Other key variables and descriptive statistics

Our medical records also include data on glycated haemoglobin (henceforth, HbA1c), a biomarker providing a measure of a patient’s average blood sugar level in the previous 8–12 weeks that is commonly used to diagnose T2DM [52]. In our setting, physicians follow standard national and international medical guidelines for patients with T2DM and use the threshold value of HbA1c ≥ 6.5 percent to diagnose T2DM [53].Footnote 4 This test is administered as part of routine health checks to all individuals presenting relevant risk factors or symptoms of hyperglycaemia (high blood sugar levels).

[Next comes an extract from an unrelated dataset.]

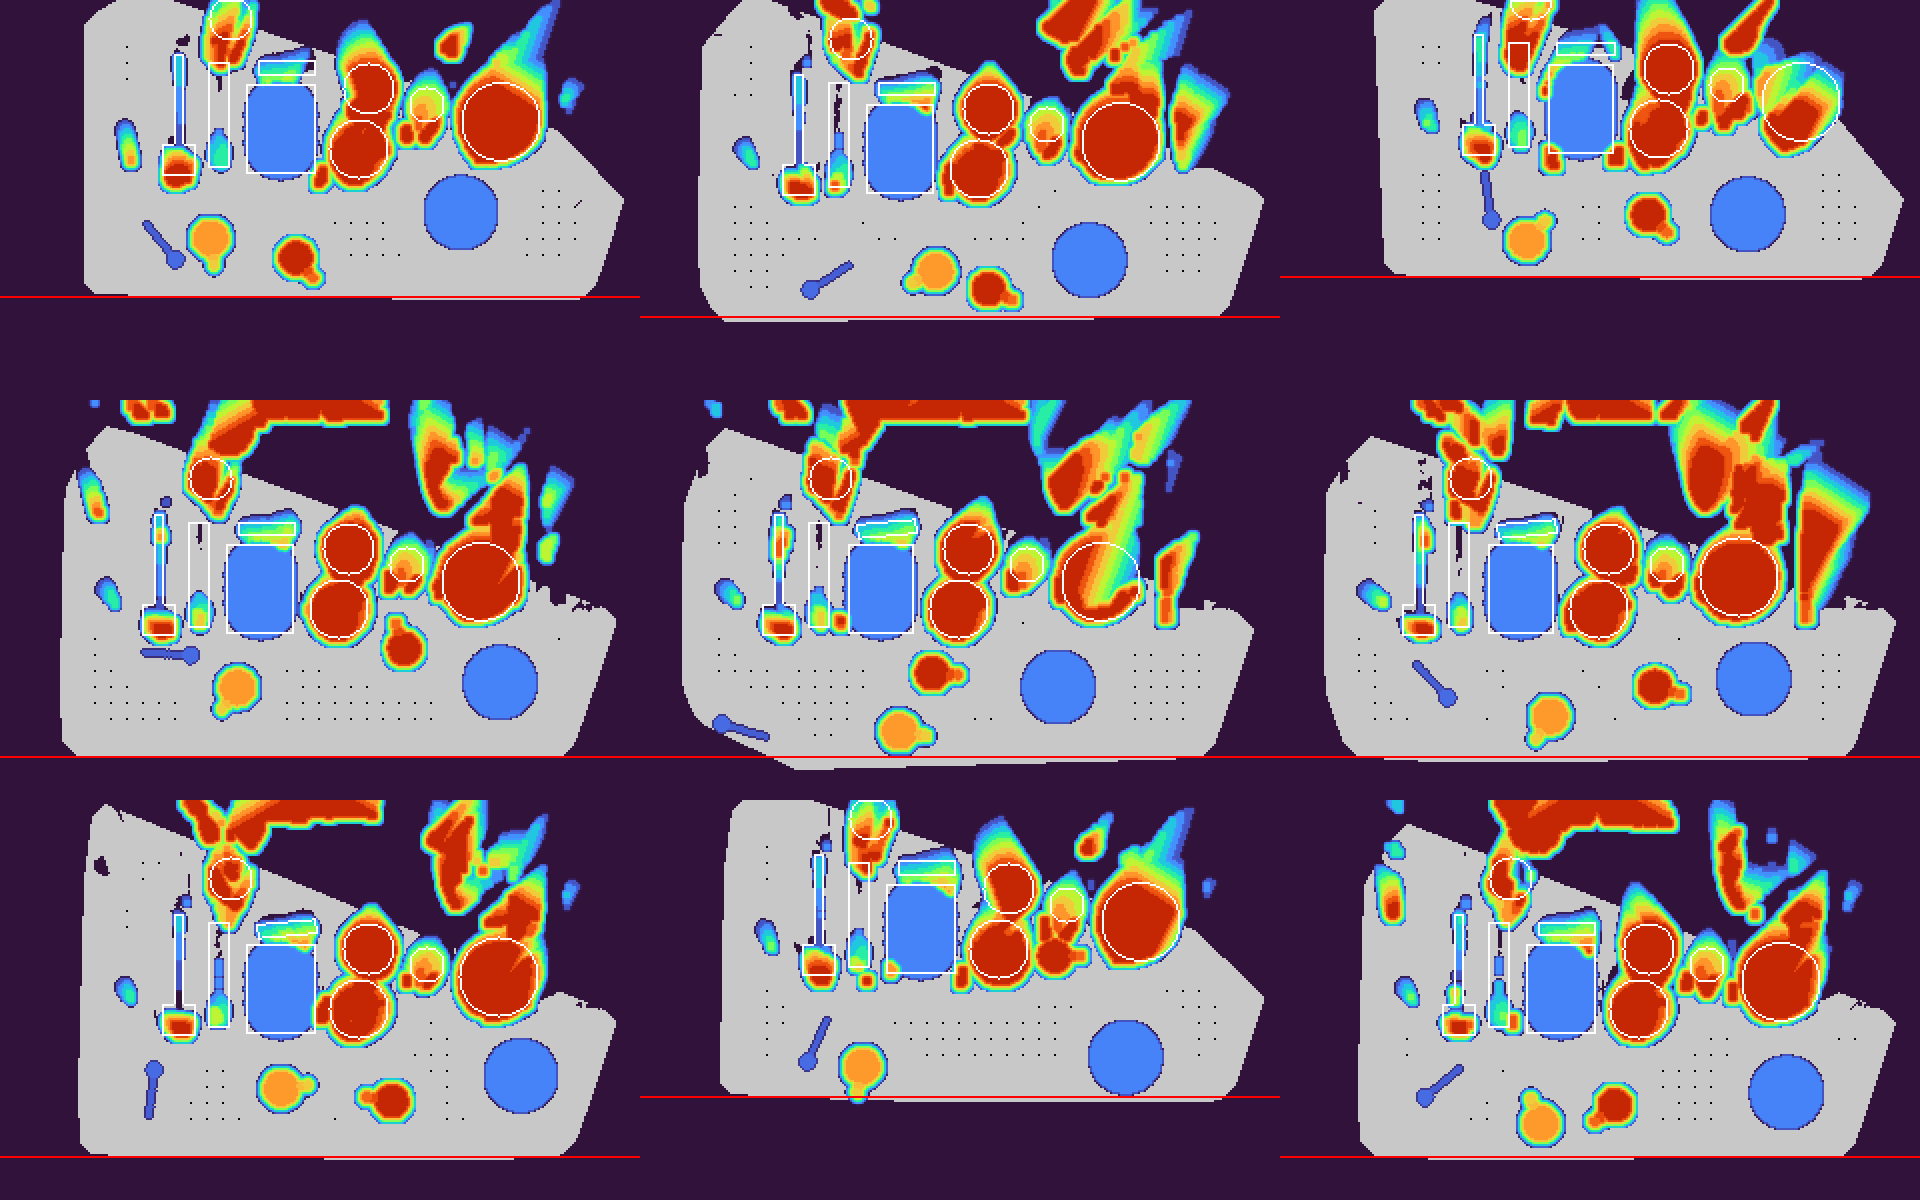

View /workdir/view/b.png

HbA1c measurements are endorsed by the International Expert Committee (IEC) and the American Diabetes Association (ADA) as they are more reliable if compared to other measures of blood sugar such as the Fasting Plasma Glucose (FPG).Footnote 5 The latter appears to have a substantially shorter time validity; to be sensitive to short-term lifestyle changes and stress; and tend to systematically underestimate the prevalence of diabetes [43, 52, 58].Footnote 6 Relevant to this study, upon a T2DM diagnosis, patients of the Spanish health care system are normally recommended to follow a non-pharmacological treatment consisting of educational training sessions for diabetes self-management aimed at improving their lifestyle though dietary changes and regular exercise.

In addition, the dataset includes a rich set of demographic and socioeconomic characteristics such as age; gender; employment status (active/retired); marital status (married/cohabiting vs living alone); immigration status (EU vs non-EU), that we use as control variables. For the purpose of our analysis, we include in our estimating sample individuals with at least one biomarker measurement per year. This effectively includes any individual either diagnosed with diabetes; at risk of diabetes (including pre-diabetics, i.e. patients with a HbA1c value between 5.7–6.4 percent); or any other individual with relevant risk factors or symptoms that may lead to high blood sugar levels. This leads to a sample of 13,971 individuals (39,994 obs.).Footnote 7

Table 1 reports the summary statistics of the main variables of interest. The Table shows that around 18 percent of the patients are diagnosed with clinical depression.Footnote 8 We next report statistics on individuals diagnosed with T2DM via the corresponding ICPC-2 code informed by the HbA1c values. The average HbA1c for the patients in our sample is around 6.6 percent and on average patients have been diagnosed for a little over 3 years (see the variable labelled “onset”). With respect to other demographic variables, the average age of the sample is around 65, and the sample is almost evenly split by gender. Furthermore, 87, 27 and 2 percent of the sample are, respectively, living with a partner; active in the labour market; and were born outside the EU. Finally, the Table also reports that 59 and 53 percent of the patients are also diagnosed with hypertension and dyslipidaemia (the presence of high amounts of lipids, including cholesterol, in blood), respectively; while 4, 7 and 5 percent of the patients are affected by asthma, neoplasms/cancers and chronic obstructive pulmonary disease (COPD) respectively. Tables S1-S3 in the Additional file 1 show differences in individuals’ characteristics by treatment status, gender and bodyweight change.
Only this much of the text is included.